And When It Rains?

Gardening Vacation 2007 - Wednesday

When you take a whole week off to garden it can't be go-go-go all week long. At some point, the gardener rests. I took advantage of the rain today to slow down and "sit a spell".

Early in the morning I did some general weeding and pruning. Finally, I cut back the butterfly bushes (Buddleia davidii), which around here die back to the ground each year, and I trimmed off all the suckers that come up around the base of the serviceberry (Amelanchier x grandiflora). Serviceberry is one of those trees you can grow as a single trunk tree, like I am doing, or you can grow it as a multiple trunk tree, which is more common around here. Anyway, as a single trunk tree it gets a lot of sprouts around the base that I have to cut back regularly.

And while it rained? I rested some and then potted up my Delphinium seedlings. I'm growing two varieties, Delphinium elatum 'Foeresters Hybrid' and Delphinium x cultorum, both from Hardy Plants. I don't remember ordering the second variety, so maybe they threw it in as a bonus packet? I currently have 13 seedlings of 'Foeresters Hybrid' and 5 of the other. So for less than $5, I could end up with the 18 Delphiniums. Let's hope the little seedlings make it through these next few weeks and grow big enough to plant out in one of the flower beds!

I had another project in mind to do after messing around with the seedlings and tending to the houseplants, if it was still raining, but the rain stopped after a few hours, and I started working on planting the containers on the front porch. I didn't get too far because it was afternoon and I'm more of a morning person. Good excuse, huh?

I wonder if most gardeners are morning people? Especially in climates where it gets hot in the summer, which is nearly everywhere, when else would you get anything done in the garden except in the morning? And morning is the best time to harvest vegetables, before the sun beats down on them and sucks all the moisture out!

Speaking of the vegetable garden, some may wonder why I've not written about it this week. That's because it isn't the focus of this week! This week is about flowers and container planting, and weeding and getting out all the rest of the garden decor. I've already scheduled a four day weekend off starting next Thursday, and that's when I'll work on the vegetable garden.
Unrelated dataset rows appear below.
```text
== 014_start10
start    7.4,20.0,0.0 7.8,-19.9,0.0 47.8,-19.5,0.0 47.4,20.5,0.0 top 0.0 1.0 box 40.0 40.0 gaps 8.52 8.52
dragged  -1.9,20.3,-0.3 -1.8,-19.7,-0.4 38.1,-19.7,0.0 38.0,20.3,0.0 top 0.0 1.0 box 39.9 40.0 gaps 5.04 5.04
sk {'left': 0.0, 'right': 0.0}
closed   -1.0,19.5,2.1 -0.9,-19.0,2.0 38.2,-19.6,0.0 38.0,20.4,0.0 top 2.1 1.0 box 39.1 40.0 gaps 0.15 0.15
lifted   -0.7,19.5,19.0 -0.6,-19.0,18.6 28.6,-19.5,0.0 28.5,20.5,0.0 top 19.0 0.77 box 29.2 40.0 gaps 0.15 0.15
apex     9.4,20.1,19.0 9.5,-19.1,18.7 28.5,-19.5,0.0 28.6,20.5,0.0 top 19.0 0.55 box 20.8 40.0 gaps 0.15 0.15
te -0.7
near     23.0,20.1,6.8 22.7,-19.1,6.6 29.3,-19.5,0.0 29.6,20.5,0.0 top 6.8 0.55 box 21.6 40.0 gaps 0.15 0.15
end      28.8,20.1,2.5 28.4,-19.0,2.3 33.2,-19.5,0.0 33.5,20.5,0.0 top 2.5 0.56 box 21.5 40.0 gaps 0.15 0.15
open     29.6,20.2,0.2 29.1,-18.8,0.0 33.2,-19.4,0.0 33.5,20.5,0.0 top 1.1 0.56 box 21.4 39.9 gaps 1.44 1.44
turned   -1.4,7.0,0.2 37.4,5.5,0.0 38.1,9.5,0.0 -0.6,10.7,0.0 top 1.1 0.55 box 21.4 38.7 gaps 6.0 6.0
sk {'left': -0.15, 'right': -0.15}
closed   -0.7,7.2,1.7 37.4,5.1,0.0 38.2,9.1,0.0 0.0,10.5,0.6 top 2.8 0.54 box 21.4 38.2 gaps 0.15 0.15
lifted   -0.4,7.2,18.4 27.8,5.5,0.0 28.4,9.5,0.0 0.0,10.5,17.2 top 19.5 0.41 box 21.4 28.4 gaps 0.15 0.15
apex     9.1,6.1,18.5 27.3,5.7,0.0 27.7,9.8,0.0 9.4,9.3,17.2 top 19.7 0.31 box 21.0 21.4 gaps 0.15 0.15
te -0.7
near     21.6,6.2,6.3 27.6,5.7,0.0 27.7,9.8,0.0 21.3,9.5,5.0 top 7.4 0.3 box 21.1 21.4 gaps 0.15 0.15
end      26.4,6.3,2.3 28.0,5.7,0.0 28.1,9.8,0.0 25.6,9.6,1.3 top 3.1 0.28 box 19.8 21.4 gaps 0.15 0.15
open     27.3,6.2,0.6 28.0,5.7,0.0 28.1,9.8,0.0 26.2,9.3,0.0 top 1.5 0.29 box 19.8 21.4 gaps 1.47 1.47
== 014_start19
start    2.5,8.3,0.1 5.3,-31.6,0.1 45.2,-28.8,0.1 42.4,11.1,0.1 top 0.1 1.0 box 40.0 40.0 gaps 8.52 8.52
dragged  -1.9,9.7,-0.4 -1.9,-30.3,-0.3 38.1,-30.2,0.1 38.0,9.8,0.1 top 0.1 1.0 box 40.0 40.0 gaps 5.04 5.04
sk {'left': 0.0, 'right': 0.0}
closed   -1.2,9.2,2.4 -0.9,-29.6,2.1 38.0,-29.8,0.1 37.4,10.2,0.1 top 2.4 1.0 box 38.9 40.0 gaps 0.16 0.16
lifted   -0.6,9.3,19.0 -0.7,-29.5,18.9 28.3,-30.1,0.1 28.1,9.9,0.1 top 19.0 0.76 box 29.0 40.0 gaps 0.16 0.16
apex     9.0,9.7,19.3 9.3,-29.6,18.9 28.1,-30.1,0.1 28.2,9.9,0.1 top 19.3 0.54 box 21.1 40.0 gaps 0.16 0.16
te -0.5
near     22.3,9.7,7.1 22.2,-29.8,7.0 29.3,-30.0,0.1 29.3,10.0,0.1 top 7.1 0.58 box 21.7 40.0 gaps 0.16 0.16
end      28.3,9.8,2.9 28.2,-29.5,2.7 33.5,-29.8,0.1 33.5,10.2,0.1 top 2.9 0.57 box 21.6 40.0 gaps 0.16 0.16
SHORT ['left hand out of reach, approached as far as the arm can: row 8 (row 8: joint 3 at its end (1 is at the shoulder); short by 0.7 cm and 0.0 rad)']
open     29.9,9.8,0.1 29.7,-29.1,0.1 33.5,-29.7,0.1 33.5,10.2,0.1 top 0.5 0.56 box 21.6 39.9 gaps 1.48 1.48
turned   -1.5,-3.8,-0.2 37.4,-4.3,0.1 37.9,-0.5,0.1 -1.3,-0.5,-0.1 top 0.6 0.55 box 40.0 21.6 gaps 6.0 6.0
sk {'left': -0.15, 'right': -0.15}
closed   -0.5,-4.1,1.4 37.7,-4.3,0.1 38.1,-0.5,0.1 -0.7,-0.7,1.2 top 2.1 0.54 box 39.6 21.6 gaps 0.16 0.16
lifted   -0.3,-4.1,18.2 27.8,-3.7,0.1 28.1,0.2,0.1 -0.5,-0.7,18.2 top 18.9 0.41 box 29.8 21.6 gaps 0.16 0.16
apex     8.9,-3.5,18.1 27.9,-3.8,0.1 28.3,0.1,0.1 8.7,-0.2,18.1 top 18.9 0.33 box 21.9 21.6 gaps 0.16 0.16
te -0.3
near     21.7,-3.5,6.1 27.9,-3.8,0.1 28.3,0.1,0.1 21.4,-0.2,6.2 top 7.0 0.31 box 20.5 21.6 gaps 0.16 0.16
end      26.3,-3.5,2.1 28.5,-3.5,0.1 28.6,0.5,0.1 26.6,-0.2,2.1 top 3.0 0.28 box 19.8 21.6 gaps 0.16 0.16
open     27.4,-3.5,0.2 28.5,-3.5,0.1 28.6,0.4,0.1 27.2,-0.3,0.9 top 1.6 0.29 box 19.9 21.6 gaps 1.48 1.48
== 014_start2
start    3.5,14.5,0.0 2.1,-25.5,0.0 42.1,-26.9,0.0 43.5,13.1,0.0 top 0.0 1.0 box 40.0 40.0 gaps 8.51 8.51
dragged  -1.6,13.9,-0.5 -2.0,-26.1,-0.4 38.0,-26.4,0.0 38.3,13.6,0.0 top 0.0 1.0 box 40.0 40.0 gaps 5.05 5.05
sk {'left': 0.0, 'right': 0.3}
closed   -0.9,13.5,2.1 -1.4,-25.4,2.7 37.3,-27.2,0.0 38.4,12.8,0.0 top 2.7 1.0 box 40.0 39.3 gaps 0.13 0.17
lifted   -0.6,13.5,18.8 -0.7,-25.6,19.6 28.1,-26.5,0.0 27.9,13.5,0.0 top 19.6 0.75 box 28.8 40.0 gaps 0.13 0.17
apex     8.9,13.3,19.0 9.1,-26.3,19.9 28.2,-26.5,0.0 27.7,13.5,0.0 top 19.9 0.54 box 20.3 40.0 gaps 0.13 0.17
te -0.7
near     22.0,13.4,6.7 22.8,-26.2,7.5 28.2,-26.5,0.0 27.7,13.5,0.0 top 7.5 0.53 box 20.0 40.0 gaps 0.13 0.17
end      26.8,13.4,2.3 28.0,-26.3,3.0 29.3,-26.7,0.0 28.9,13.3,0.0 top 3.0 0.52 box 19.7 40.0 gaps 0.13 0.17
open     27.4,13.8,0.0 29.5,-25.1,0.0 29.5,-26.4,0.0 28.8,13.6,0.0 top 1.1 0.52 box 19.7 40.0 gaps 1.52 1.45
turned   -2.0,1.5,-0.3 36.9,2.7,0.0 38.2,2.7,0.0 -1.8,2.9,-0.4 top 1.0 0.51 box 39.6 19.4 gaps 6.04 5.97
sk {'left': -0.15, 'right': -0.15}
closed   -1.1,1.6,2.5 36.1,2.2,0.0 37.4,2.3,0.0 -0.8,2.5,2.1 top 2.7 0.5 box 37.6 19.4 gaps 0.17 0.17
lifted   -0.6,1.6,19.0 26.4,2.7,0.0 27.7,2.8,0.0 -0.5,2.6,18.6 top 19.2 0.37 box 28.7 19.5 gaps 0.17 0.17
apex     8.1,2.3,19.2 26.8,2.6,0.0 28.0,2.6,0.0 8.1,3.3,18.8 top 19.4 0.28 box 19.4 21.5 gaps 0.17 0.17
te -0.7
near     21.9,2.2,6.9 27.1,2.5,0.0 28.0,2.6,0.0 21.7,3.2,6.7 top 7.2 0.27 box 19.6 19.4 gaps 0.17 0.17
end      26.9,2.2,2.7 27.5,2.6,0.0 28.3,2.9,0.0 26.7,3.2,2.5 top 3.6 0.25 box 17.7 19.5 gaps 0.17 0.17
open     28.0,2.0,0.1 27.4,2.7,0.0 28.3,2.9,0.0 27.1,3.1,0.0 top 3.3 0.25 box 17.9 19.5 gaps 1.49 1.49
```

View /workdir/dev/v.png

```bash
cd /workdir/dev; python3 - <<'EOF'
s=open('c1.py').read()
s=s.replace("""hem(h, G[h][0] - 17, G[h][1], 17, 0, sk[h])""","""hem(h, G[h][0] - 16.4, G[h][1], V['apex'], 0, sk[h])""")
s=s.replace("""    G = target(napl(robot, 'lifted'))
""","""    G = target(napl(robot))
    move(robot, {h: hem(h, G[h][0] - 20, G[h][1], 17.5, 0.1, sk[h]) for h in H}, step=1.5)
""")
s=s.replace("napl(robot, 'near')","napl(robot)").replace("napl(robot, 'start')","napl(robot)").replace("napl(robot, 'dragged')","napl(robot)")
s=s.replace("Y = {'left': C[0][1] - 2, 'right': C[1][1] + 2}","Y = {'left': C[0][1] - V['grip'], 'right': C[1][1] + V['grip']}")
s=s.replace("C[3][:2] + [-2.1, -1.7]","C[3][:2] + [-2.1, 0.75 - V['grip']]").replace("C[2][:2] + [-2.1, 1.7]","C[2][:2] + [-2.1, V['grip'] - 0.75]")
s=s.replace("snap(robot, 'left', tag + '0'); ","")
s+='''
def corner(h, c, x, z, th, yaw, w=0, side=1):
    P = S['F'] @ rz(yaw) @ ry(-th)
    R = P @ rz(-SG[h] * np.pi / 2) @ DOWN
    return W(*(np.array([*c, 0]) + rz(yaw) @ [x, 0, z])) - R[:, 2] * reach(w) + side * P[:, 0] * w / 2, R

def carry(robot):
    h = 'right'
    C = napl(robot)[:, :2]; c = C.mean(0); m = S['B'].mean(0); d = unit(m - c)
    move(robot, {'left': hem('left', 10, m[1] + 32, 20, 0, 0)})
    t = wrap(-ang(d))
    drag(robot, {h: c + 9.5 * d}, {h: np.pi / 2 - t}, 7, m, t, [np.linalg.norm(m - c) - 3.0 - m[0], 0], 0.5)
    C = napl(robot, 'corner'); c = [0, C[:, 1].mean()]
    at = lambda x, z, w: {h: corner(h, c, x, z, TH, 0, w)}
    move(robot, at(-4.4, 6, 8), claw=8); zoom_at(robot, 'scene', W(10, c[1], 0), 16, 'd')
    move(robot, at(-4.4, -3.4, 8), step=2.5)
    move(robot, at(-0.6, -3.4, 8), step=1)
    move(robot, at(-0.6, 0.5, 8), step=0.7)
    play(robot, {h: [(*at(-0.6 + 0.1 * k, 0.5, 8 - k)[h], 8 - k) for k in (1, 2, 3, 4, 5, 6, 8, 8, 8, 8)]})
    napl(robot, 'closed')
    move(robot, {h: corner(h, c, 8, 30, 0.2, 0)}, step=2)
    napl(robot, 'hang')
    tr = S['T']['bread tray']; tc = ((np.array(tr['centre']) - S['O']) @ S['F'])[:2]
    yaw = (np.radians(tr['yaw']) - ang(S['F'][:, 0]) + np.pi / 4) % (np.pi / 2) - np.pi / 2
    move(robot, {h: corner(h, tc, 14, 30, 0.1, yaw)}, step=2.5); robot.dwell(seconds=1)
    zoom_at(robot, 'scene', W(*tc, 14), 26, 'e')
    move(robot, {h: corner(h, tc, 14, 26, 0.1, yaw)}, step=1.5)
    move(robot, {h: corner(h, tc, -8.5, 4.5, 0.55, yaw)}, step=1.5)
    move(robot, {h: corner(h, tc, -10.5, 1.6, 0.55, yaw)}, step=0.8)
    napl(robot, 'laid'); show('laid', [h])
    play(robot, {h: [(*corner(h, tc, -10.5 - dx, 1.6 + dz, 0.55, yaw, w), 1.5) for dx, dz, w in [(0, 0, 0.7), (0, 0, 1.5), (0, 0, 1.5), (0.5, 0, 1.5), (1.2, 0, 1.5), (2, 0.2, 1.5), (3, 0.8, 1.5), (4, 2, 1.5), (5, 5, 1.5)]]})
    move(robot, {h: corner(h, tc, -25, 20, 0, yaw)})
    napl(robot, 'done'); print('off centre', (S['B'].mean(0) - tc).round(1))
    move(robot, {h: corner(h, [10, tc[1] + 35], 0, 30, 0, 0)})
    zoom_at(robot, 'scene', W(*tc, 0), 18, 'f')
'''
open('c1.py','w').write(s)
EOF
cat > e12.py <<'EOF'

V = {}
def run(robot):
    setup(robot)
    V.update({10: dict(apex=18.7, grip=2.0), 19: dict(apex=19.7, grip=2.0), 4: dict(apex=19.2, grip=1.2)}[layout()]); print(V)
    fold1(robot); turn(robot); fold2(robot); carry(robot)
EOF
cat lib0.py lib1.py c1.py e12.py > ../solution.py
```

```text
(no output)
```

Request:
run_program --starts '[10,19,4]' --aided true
Yes, this week is about the flowers. I'm sure most of you recognize that the picture above is of a lilac, in particular the buds of a 'Miss Kim' lilac as they were yesterday. Today they've opened just a little bit more and the smell is wonderful. Whenever I walk by the lilacs, I naturally slow down and linger a bit to enjoy the scent. Every garden needs at least one lilac!


  1. Carol: It sounds as though you accomplished quite a bit in spite of the rain! Sometimes it is a blessing especially when the back starts to go. You are right about lilacs. Even though they bloom such a short time their fragrance lingers in the memory. I have the regulars but have been thinking of planting a 'Beauty of Moscow'. It is light pink with a large flower. Maybe this year!

  2. Thank you for the lovely photo of your 'Miss Kim' lilac.

    I love lilacs. But since allergies have come upon both of us here, we can't have them anymore. -sighhhhhhh- I make-do by using Lilac scent, all year round. That does not bother our allergies! :-)


  3. Carol — A month or two ago you northern gardeners were envying us down south whose gardens started blooming early (and who avoided the late snows). Now I'm envying you all your peonies and lilacs. I've never lived anywhere where either of those plants thrive (or even grow) but they loom large in my garden fantasies. Thanks for sharing the picture and I'll keep a good thought for clear skies during the rest of your gardening vacation (okay, maybe with a few showers to give you a break and to water all those newly planted pots and plants).

    — Susan from South of the River

  4. Lilacs are my favorite smell in the whole world. I wish there was a way to capture the scent and keep it year round, but unfortunately I've never found a candle or a spray that was as near to heaven as the real thing. Carol, is there a lilac variety that blooms all summer?

  5. Hey Carol: next year experiment and just let the buddleias come back on old wood. Mine always do, though sometimes it takes awhile (especially with the late snows we had here). Just a thought. Mine are really leafed out all the way to their tips (3.5' branches).